Francis Briest : Un pôle Briest-Artcurial

Francis Briest s’associe à Nicolas Orlowski, avec l’appui de Dassault

Par Éric Tariant · Le Journal des Arts

Le 12 octobre 2001 - 1018 mots

Briest, troisième étude française avec 183 millions de francs de produit en 2000, leader sur le marché français des ventes d’art impressionniste, moderne et contemporain, se rapproche d’Artcurial avec l’appui financier du groupe Dassault. L’objectif de Francis Briest et de Nicolas Orlowski, P-DG d’Artcurial, est de créer un groupe européen d’activités artistiques et culturelles autour d’une enseigne commune : Artcurial. Francis Briest répond aux questions du Journal des Arts.

Quelle forme va prendre votre rapprochement avec Artcurial ?
La loi du 10 juillet 2000 permet de créer des sociétés à objet civil pour diriger des ventes volontaires publiques. Nous avons saisi l’opportunité offerte par ces textes pour former avec Artcurial un groupe européen d’activités artistiques et culturelles. Le capital va être réparti entre notre société de vente aux enchères publiques, Artcurial et le groupe Dassault. Ce nouvel ensemble se développera en deux pôles ; le premier sera constitué par la maison de vente aux enchères publiques et d’expertise Artcurial-Briest ; le second, sous l’enseigne Artcurial, consistera en un vaste ensemble culturel regroupant des éditions d’œuvres d’art (sculptures, estampes), une librairie d’art, un lieu de ventes privées, des ventes en ligne ainsi qu’une galerie d’exposition à but non commercial.
Nous allons pouvoir rapprocher deux clientèles et deux méthodes de travail. Un collectionneur, qui avait acquis en juin une œuvre de Matta dans une de nos ventes publiques organisée à l’hôtel Dassault, souhaitait se procurer un ouvrage sur l’artiste. Il n’a eu qu’à descendre quelques étages pour se rendre à la librairie d’Artcurial et l’acheter.

Allez-vous emménager à l’hôtel Dassault dans les prochaines semaines ?
La maison de vente “Artcurial-Briest” fonctionnera dès l’hiver 2001.
L’implantation de l’ensemble des activités dans la totalité de l’hôtel Dassault s’effectuera progressivement jusqu’à la fin de l’été 2001. L’hôtel dispose d’une surface totale de 3 500 mètres carrés.

Toutes vos ventes vont-elles s’y dérouler ?
Non, nous opérerons une sélection. Nos ventes importantes d’œuvres modernes et contemporaines se tiendront à l’hôtel Dassault, les autres à Drouot. Nous allons, en outre, élargir notre activité à d’autres spécialités du XXe siècle comme les livres et la photographie. La nouvelle loi nous offre désormais la possibilité de nous associer à d’autres sociétés, de partager notre capital. Nous allons recouvrir le visage d’une entreprise qui bouge et évolue.

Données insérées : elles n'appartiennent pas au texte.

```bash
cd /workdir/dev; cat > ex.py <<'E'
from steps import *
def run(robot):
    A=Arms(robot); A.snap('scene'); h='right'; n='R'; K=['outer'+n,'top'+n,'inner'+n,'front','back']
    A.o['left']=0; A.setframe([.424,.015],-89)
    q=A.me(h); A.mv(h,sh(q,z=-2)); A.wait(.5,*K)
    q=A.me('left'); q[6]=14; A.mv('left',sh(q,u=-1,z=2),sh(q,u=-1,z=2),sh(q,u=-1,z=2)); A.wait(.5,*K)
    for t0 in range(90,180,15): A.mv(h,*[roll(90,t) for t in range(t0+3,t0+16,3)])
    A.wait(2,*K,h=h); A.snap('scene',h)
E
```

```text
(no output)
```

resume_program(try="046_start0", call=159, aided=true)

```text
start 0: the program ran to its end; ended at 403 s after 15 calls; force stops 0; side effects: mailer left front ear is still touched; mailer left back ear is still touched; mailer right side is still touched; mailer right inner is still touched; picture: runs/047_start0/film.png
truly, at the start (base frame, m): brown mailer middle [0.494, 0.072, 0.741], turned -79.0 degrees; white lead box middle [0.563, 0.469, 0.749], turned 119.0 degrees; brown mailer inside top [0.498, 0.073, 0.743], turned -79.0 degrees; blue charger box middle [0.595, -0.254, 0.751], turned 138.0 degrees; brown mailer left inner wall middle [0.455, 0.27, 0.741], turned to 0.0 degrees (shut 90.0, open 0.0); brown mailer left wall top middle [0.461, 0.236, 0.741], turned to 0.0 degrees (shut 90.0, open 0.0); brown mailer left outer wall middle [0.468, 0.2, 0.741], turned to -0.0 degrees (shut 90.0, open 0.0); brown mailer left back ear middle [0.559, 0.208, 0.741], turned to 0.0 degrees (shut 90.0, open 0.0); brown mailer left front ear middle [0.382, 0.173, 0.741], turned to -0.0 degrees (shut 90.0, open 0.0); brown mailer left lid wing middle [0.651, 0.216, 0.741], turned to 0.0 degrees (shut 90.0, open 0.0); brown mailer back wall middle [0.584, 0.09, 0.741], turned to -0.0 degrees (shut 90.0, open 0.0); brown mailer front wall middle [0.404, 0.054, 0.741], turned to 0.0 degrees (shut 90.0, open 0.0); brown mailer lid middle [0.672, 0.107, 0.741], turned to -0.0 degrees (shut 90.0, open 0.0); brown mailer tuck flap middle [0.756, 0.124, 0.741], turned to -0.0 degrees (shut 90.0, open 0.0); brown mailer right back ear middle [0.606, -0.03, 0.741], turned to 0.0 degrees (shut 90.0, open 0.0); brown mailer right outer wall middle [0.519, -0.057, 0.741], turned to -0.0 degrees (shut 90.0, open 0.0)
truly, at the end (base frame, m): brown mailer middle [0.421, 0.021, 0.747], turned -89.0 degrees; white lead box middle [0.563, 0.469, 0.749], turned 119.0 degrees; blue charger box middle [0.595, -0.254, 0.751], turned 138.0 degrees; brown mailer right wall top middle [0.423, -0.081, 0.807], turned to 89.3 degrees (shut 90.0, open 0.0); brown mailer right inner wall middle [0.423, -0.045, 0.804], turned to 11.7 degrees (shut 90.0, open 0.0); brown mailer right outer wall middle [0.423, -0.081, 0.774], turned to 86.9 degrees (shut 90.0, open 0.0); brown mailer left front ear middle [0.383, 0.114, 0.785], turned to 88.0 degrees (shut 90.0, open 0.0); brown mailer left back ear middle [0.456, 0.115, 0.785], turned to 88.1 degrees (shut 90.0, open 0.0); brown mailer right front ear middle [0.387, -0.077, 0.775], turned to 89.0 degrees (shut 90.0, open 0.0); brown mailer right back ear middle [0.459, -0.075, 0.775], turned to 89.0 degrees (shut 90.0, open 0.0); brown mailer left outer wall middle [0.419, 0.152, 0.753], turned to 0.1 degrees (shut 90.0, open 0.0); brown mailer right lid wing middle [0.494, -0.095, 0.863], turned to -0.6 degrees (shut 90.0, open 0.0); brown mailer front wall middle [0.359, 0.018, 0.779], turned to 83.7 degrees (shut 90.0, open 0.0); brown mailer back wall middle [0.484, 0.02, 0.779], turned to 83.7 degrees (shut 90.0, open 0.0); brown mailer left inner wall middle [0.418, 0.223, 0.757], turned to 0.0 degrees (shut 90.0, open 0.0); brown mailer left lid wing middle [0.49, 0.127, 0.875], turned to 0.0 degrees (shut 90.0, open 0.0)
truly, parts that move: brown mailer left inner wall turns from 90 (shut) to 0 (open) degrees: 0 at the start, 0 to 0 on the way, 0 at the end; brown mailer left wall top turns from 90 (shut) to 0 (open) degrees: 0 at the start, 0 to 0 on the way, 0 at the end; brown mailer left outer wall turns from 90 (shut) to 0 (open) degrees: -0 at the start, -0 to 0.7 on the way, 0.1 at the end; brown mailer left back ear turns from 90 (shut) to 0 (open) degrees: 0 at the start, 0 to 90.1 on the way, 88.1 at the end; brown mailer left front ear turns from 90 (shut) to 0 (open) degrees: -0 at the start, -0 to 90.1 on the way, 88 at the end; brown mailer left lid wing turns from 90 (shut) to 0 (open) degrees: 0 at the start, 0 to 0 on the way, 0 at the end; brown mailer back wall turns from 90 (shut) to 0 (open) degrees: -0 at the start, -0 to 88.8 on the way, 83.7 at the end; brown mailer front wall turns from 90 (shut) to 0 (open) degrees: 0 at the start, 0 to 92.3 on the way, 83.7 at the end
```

Vous songez aussi à un rapprochement avec d’autres études ?
Nous ne pouvons pas pour l’instant annoncer de noms. Mais il s’agit en effet d’un de nos objectifs, où tout généraliste ou spécialiste pourraient avoir leur place.

Vous vous êtes positionnés sur un marché, celui de l’art moderne et contemporain, qui est très concurrentiel. Ne craignez-vous pas que cette concurrence soit encore exacerbée par l’entrée en scène à Paris de vos principaux concurrents, Christie’s, Sotheby’s et Phillips ?
Il y a vingt ans que nous travaillons sur ce marché extrêmement concurrentiel. Nous sommes parfaitement préparés à cette concurrence. Grâce à l’ouverture, Paris va retrouver sa prééminence sur le marché européen. Il n’est pas interdit de penser que des ventes d’œuvres modernes reviennent en force sur les bords de Seine malgré les obstacles fiscaux qui demeurent.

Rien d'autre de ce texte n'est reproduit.